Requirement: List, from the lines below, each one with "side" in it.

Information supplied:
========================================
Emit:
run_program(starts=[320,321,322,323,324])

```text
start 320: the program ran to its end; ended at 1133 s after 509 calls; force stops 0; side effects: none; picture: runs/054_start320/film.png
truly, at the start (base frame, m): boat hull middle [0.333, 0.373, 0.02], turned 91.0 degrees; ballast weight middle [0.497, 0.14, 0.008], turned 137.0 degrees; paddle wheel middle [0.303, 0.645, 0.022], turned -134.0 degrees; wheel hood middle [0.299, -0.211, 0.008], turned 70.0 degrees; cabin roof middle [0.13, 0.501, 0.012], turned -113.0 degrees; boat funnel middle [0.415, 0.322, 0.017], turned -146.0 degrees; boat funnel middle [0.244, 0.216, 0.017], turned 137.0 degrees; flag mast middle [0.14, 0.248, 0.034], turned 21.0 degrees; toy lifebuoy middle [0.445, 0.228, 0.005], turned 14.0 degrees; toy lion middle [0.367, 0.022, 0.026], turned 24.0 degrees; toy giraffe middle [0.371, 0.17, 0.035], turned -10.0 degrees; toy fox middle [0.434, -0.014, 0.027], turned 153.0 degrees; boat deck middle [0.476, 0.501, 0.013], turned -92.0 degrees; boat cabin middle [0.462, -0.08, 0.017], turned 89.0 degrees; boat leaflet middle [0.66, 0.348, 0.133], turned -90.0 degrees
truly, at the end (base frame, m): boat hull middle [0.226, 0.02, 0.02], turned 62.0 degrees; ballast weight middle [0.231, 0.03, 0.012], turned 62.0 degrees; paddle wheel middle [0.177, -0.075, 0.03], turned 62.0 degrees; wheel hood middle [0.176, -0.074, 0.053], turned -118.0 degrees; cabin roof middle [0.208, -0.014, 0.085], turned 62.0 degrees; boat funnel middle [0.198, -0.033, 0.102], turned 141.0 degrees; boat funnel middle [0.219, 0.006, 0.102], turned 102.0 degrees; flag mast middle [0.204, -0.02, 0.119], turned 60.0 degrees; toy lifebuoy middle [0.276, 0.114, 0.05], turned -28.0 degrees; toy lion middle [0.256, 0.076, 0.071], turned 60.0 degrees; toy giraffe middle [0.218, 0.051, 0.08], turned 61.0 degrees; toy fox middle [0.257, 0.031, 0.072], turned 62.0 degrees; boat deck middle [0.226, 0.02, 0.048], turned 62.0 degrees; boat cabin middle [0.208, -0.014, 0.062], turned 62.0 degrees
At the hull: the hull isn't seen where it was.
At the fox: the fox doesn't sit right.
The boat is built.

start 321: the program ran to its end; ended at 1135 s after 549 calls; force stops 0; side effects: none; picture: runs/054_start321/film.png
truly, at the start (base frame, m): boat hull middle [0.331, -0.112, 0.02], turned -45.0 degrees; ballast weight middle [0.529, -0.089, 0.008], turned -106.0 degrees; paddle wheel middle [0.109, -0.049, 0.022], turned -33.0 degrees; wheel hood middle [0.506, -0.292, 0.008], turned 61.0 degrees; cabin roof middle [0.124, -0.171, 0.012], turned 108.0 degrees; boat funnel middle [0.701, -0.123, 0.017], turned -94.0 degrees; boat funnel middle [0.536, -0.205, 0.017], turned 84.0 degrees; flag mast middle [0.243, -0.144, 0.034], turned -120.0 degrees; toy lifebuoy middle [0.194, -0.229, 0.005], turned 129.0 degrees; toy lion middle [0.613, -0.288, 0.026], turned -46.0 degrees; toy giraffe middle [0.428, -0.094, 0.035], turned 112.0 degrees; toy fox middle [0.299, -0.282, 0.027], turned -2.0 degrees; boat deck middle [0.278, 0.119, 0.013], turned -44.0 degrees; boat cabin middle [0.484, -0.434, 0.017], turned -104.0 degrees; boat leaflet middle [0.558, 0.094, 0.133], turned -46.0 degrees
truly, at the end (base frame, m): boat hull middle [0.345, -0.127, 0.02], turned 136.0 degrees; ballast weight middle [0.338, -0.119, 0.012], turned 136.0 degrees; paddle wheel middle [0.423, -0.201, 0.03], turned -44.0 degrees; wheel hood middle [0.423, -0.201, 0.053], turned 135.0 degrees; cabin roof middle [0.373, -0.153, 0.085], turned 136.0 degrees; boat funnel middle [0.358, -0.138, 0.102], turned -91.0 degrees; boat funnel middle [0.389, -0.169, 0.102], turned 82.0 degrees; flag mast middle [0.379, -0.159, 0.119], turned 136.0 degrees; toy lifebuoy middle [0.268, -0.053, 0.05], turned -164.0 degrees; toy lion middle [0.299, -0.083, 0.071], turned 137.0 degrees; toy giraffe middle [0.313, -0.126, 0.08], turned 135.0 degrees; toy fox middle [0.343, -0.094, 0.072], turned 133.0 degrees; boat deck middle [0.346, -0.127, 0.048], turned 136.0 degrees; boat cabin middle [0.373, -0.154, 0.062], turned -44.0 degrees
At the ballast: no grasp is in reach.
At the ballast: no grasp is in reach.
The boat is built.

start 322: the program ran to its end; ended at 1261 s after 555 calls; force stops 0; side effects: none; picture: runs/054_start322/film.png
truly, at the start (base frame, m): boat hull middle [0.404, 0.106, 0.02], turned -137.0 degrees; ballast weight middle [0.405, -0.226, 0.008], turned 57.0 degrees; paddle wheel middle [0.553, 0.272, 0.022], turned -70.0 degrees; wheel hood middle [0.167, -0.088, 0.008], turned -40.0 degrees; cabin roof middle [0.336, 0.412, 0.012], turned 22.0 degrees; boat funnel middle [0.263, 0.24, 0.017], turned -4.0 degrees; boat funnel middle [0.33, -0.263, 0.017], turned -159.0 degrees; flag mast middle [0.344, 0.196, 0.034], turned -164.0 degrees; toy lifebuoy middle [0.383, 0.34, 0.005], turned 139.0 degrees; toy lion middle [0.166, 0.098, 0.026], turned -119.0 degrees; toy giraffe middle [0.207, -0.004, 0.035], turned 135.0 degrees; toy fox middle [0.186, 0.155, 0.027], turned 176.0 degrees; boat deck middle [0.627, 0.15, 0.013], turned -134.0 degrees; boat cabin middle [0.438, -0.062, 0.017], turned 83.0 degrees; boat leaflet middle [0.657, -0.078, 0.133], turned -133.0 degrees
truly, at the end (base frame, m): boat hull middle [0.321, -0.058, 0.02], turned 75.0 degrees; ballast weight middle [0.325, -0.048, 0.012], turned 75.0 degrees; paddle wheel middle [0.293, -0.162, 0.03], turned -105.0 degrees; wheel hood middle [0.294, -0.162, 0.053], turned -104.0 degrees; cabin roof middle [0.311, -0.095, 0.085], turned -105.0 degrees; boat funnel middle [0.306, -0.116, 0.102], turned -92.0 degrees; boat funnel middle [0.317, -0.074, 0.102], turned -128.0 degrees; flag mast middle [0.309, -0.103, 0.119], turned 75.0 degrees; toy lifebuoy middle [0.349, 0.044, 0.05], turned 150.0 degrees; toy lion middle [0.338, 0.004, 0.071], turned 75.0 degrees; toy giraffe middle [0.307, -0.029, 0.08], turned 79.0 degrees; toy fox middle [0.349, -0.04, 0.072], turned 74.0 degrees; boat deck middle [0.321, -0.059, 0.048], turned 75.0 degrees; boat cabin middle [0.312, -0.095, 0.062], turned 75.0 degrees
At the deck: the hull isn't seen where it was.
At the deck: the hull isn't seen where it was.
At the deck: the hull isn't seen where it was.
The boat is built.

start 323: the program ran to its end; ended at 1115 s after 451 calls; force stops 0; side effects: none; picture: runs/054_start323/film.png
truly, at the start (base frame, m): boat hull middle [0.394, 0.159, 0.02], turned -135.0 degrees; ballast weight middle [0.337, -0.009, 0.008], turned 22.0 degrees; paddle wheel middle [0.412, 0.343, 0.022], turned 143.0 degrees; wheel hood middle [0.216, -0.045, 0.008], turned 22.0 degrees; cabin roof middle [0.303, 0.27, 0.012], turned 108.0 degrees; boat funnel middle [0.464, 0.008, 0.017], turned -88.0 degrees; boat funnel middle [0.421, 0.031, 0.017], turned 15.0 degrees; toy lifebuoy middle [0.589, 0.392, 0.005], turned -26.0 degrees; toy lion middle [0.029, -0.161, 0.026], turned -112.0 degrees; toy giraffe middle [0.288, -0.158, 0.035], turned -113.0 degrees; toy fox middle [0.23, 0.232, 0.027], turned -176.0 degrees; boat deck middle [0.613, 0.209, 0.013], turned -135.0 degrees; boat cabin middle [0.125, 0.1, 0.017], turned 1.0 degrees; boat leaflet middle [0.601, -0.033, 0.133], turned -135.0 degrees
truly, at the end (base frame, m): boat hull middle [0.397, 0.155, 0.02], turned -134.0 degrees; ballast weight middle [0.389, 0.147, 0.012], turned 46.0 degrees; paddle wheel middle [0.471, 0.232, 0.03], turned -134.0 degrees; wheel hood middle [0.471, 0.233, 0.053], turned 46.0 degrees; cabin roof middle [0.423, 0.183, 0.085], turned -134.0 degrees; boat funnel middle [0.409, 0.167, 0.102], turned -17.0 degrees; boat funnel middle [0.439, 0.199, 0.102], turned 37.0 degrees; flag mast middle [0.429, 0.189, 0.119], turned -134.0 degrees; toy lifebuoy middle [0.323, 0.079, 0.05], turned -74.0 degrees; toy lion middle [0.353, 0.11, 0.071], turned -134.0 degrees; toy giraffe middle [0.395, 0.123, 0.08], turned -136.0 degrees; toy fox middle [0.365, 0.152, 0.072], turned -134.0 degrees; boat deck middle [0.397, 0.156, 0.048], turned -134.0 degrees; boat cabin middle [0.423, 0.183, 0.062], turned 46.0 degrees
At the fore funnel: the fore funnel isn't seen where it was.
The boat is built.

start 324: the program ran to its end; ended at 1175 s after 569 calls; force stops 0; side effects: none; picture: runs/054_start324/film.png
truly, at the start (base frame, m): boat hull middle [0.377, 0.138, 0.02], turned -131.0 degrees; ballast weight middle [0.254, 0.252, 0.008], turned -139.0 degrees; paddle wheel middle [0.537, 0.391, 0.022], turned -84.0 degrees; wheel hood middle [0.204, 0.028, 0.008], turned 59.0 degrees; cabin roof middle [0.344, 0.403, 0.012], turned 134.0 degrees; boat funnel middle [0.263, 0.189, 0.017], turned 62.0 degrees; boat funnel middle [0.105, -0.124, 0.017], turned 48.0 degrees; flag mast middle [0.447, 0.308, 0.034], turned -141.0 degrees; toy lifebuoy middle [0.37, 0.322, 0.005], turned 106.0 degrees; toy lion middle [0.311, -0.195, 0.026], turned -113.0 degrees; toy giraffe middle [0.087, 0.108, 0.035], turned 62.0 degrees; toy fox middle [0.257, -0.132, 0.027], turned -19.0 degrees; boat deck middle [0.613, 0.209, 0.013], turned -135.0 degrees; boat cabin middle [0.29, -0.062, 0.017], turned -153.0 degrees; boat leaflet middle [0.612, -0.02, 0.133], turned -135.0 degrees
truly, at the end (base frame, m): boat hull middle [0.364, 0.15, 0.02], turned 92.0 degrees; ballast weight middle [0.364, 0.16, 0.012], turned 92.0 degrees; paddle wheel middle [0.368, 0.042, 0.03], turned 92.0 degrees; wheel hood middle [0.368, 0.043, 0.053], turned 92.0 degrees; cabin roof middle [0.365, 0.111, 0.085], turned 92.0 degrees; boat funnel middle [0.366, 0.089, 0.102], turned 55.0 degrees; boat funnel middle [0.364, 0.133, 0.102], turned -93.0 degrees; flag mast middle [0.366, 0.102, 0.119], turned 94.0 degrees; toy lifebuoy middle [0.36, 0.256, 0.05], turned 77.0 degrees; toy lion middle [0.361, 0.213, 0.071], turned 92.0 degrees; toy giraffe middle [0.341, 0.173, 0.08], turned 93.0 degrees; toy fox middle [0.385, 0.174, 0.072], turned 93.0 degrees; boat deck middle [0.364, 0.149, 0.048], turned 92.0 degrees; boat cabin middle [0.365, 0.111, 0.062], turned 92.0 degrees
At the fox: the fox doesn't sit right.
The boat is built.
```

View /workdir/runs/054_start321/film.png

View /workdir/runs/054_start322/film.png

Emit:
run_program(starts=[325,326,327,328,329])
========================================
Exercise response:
start 320: the program ran to its end; ended at 1133 s after 509 calls; force stops 0; side effects: none; picture: runs/054_start320/film.png
start 321: the program ran to its end; ended at 1135 s after 549 calls; force stops 0; side effects: none; picture: runs/054_start321/film.png
start 322: the program ran to its end; ended at 1261 s after 555 calls; force stops 0; side effects: none; picture: runs/054_start322/film.png
start 323: the program ran to its end; ended at 1115 s after 451 calls; force stops 0; side effects: none; picture: runs/054_start323/film.png
start 324: the program ran to its end; ended at 1175 s after 569 calls; force stops 0; side effects: none; picture: runs/054_start324/film.png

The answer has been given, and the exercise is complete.